Institute for Biological Physics, University of Cologne, Cologne, Germany.
Tisch Cancer Institute, Departments of Oncological Sciences and Genetics and Genomic Sciences, Icahn School of Medicine at Mount Sinai, New York, New York, United States of America.
PLoS Comput Biol. 2024 Sep 3;20(9):e1012380. doi: 10.1371/journal.pcbi.1012380. eCollection 2024 Sep.

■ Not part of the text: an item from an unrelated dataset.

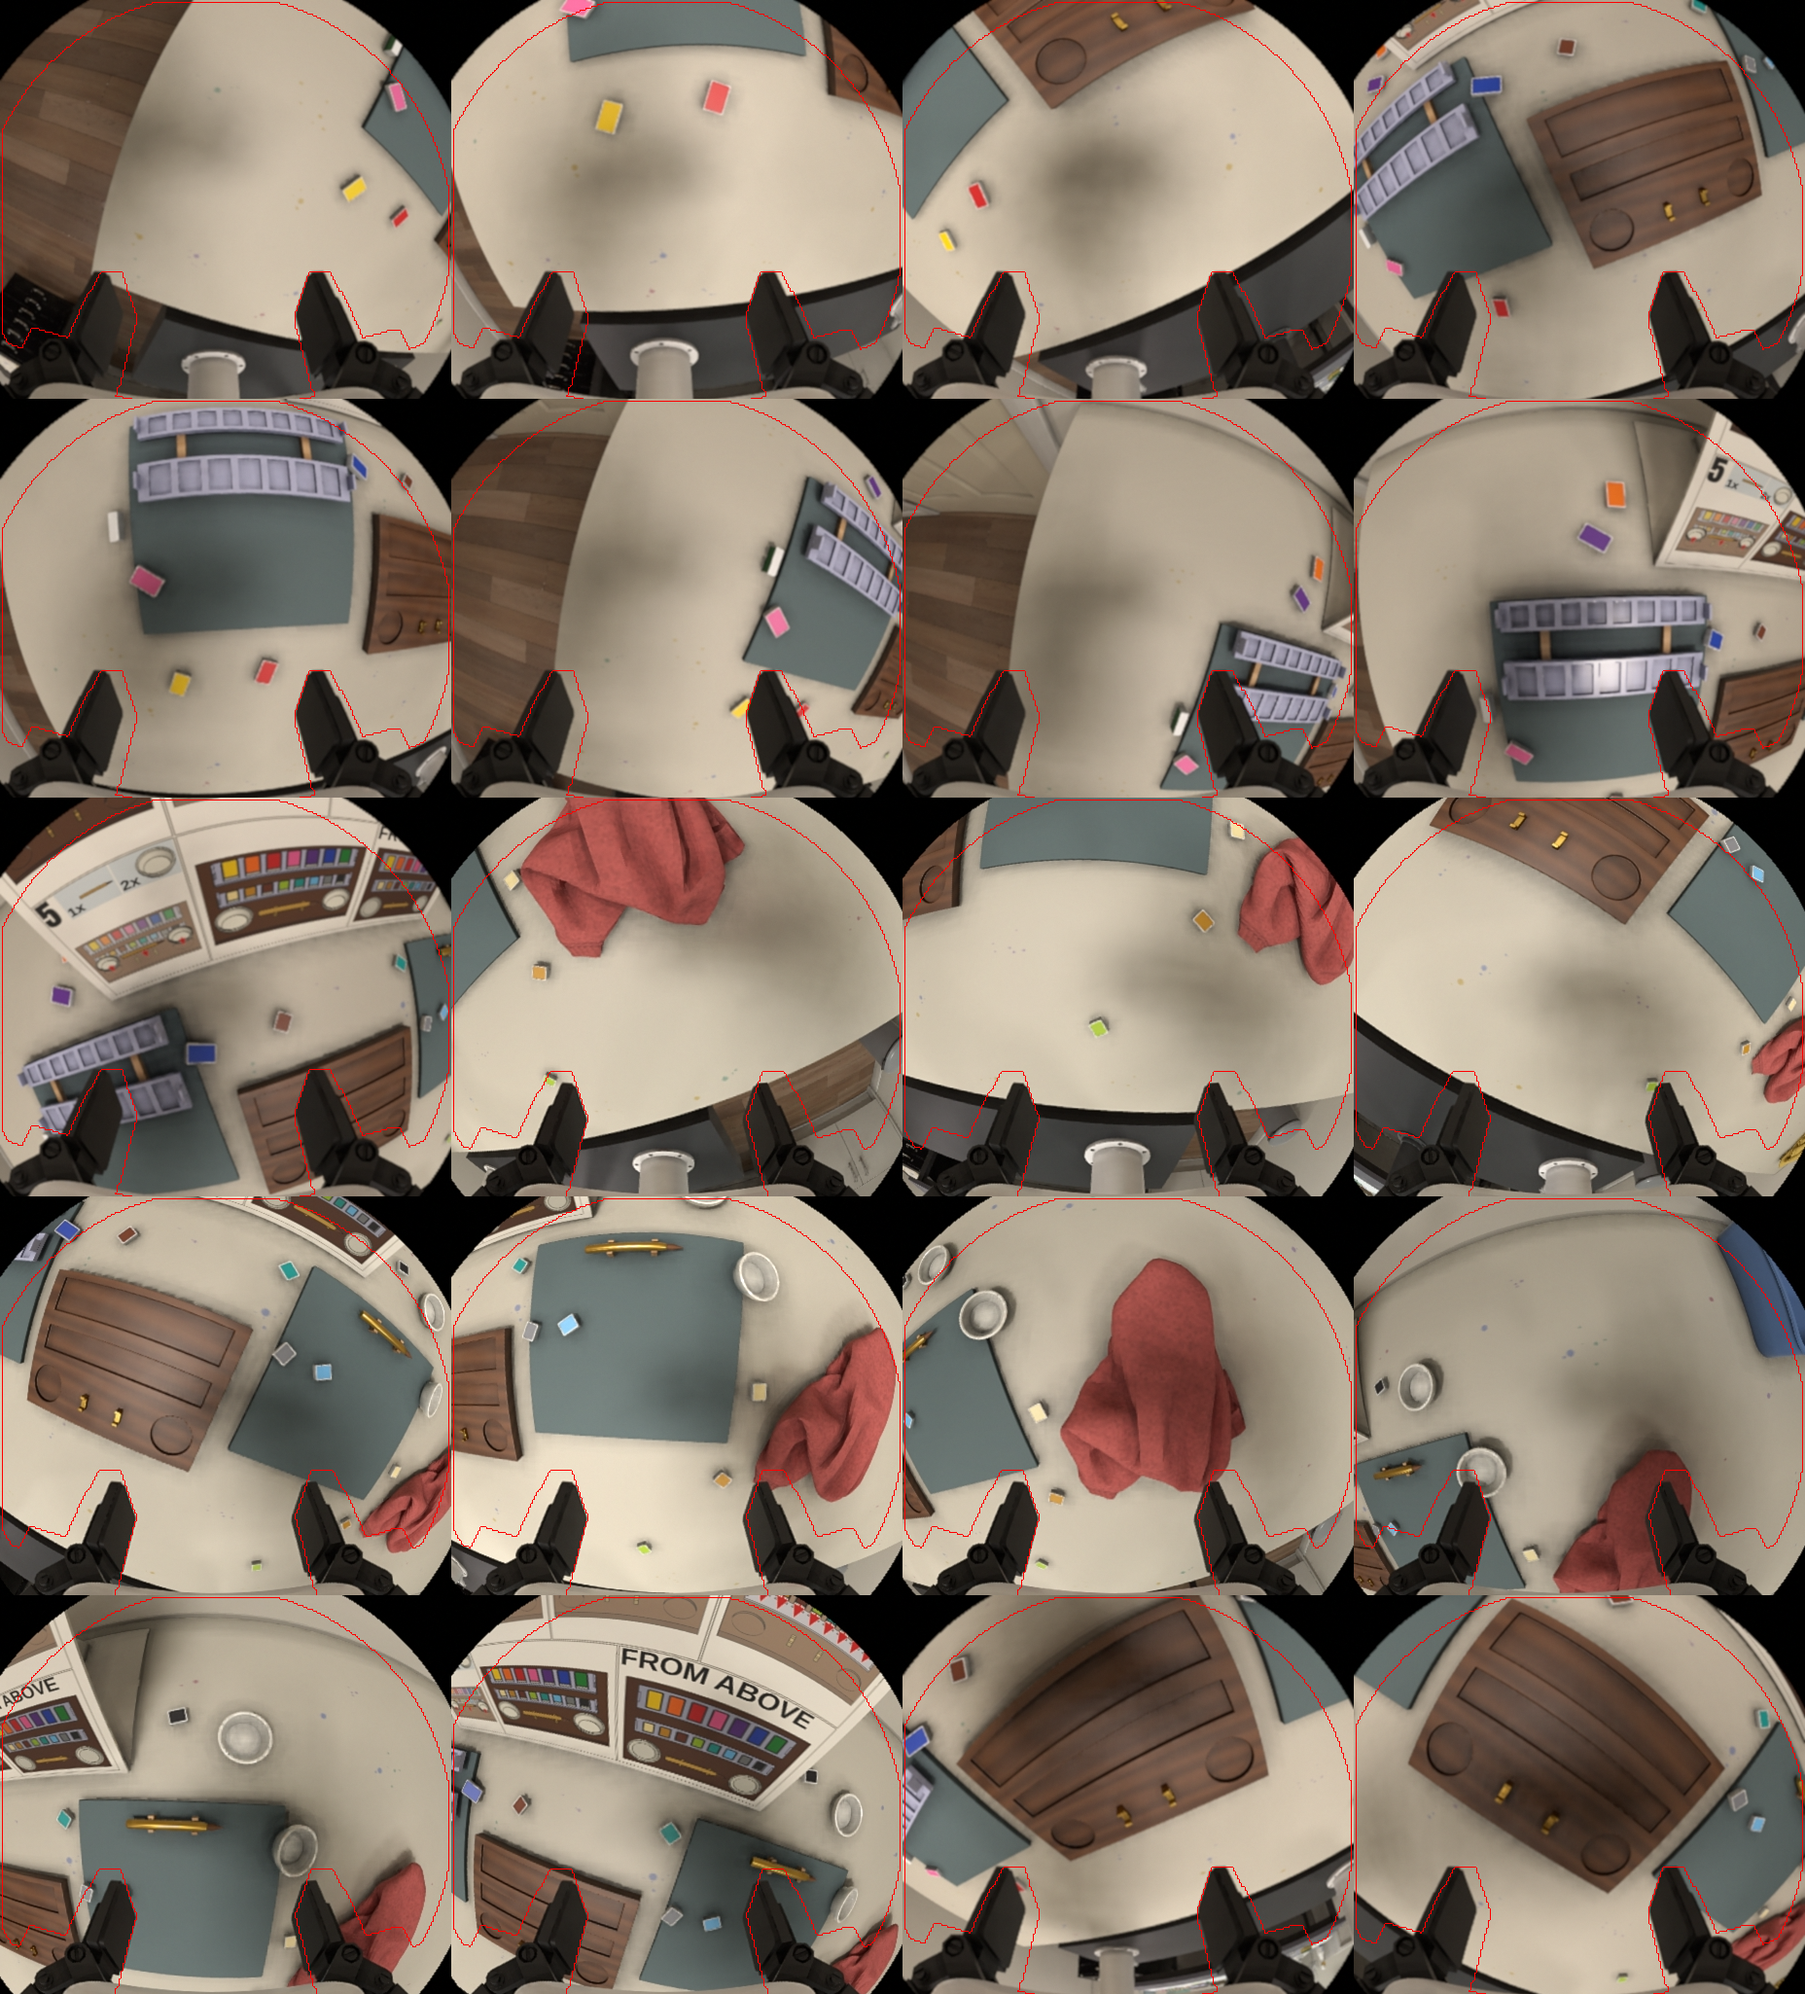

Molecules of the Major Histocompatibility Complex (MHC) present short protein fragments on the cell surface, an important step in T cell immune recognition. MHC-I molecules process peptides from intracellular proteins; MHC-II molecules act in antigen-presenting cells and present peptides derived from extracellular proteins. Here we show that the sequence-dependent energy landscapes of MHC-peptide binding encode class-specific nonlinearities (epistasis). MHC-I has a smooth landscape with global epistasis; the binding energy is a simple deformation of an underlying linear trait. This form of epistasis enhances the discrimination between strong-binding peptides. In contrast, MHC-II has a rugged landscape with idiosyncratic epistasis: binding depends on detailed amino acid combinations at multiple positions of the peptide sequence. The form of epistasis affects the learning of energy landscapes from training data. For MHC-I, a low-complexity problem, we derive a simple matrix model of binding energies that outperforms current models trained by machine learning. For MHC-II, higher complexity prevents learning by simple regression methods. Epistasis also affects the energy and fitness effects of mutations in antigen-derived peptides (epitopes). In MHC-I, large-effect mutations occur predominantly in anchor positions of strong-binding epitopes. In MHC-II, large effects depend on the background epitope sequence but are broadly distributed over the epitope, generating a bigger target for escape mutations due to loss of presentation. Together, our analysis shows how an energy landscape of protein-protein binding constrains the target of escape mutations from T cell immunity, linking the complexity of the molecular interactions to the dynamics of adaptive immune response.
主要组织相容性复合体 (MHC) 的分子在细胞表面呈现短的蛋白质片段,这是 T 细胞免疫识别的重要步骤。MHC-I 分子处理来自细胞内蛋白质的肽;MHC-II 分子在抗原呈递细胞中起作用,并呈现来自细胞外蛋白质的肽。在这里,我们表明 MHC-肽结合的序列依赖性能量景观编码了类特异性的非线性(上位性)。MHC-I 具有平滑的景观和全局上位性;结合能是对基础线性特征的简单变形。这种上位性形式增强了对强结合肽的区分。相比之下,MHC-II 具有崎岖的景观和独特的上位性:结合取决于肽序列中多个位置的详细氨基酸组合。上位性的形式影响从训练数据中学习能量景观的方式。对于 MHC-I,这是一个低复杂度的问题,我们推导出一种简单的结合能矩阵模型,其性能优于通过机器学习训练的当前模型。对于 MHC-II,更高的复杂性阻止了简单回归方法的学习。上位性还影响抗原衍生肽(表位)中的突变的能量和适应性效应。在 MHC-I 中,大效应突变主要发生在强结合表位的锚定位置。在 MHC-II 中,大效应取决于背景表位序列,但广泛分布在表位中,由于呈递丢失而产生更大的逃逸突变目标。总的来说,我们的分析表明蛋白质-蛋白质结合的能量景观如何限制 T 细胞免疫逃逸突变的靶标,将分子相互作用的复杂性与适应性免疫反应的动力学联系起来。